Natale, Psicologi Toscani: “La povertà che fa più male è quella relazionale”

La presidente dell'Ordine, Gulino: “Il dramma di Campi Bisenzio ci impone una seria riflessione su un senso di umanità sempre più rarefatto e impercepibile

“La tragica vicenda emersa in questi giorni nel comune di Campi Bisenzio, dove un trentenne è stato ritrovato morto all’interno di un baule nell’abitazione in cui viveva con la famiglia e dove, secondo quanto emerso, il corpo sarebbe rimasto occultato per un lungo periodo senza che nessuno se ne accorgesse, ci pone davanti ad una verità difficile e scomoda: esistono forme di solitudine relazionale estreme che possono svilupparsi e cronicizzarsi anche all’interno di contesti familiari”.

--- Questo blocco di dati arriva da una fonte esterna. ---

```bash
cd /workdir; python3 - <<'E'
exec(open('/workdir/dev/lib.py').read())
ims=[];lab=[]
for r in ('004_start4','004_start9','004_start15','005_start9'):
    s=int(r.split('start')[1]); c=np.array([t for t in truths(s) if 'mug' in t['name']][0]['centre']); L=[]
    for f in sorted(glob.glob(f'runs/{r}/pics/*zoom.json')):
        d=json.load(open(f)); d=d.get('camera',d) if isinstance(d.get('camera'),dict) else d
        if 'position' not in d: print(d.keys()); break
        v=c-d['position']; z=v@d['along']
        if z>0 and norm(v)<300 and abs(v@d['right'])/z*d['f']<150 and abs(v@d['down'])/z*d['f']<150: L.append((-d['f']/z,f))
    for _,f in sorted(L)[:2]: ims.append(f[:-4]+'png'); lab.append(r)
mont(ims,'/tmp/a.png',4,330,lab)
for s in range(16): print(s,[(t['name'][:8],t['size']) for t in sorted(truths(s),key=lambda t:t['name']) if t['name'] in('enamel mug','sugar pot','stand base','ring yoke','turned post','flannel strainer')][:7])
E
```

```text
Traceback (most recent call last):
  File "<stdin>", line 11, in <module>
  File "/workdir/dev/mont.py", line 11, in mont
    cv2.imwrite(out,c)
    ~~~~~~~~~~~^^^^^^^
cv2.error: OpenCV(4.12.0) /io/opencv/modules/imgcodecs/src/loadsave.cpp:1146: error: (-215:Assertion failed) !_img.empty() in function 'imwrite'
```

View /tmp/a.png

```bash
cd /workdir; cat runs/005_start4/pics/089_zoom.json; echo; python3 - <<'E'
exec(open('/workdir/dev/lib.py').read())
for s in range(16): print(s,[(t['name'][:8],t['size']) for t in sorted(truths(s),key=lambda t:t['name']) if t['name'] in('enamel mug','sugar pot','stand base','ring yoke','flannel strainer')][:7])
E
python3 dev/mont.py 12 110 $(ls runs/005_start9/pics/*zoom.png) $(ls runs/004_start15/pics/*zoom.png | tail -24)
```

A dirlo è Maria Antonietta Gulino, presidente dell’Ordine degli Psicologi della Toscana e del Consiglio Nazionale dell’Ordine degli Psicologi, a pochi giorni dal Natale, richiamando l’attenzione su una fragilità che riguarda l’intera comunità.

“La tragedia racconta di un isolamento profondo, prolungato nel tempo – sottolinea Gulino – che non ha trovato argini nelle relazioni sociali, nel vicinato, nella comunità. Non parliamo solo di disagio individuale, ma di una povertà relazionale che coinvolge interi sistemi di vita, in cui le persone smettono di essere viste e riconosciute, smettono di esistere”.

“Questo tipo di solitudine – continua la presidente – è una delle emergenze più gravi per la salute mentale contemporanea. Quando mancano relazioni significative e sguardi esterni, il disagio può crescere indisturbato, ‘normalizzarsi’ e diventare invisibile”.

“Il periodo delle feste – aggiunge Gulino – rende ancora più evidente questa frattura. Mentre il Natale viene raccontato come tempo di famiglia, calore e condivisione, casi come quello di Campi Bisenzio ci ricordano che non tutte le famiglie sono luoghi di salute e di relazione viva e che l’isolamento spesso si consuma dietro porte chiuse, per anni fino a diventare dramma”.

“Il benessere mentale e sociale – conclude la presidente – non si tutela solo con interventi individuali, ma attraverso comunità attente capaci di accorgersi dell’altro, di sollecitare o mantenere relazioni, di non lasciare che l’isolamento diventi invisibile o che l’individualismo dilaghi. La prevenzione passa dalla prossimità: senza relazioni, il rischio sempre più frequente è che il disagio resti sepolto nel buio e nel silenzio”.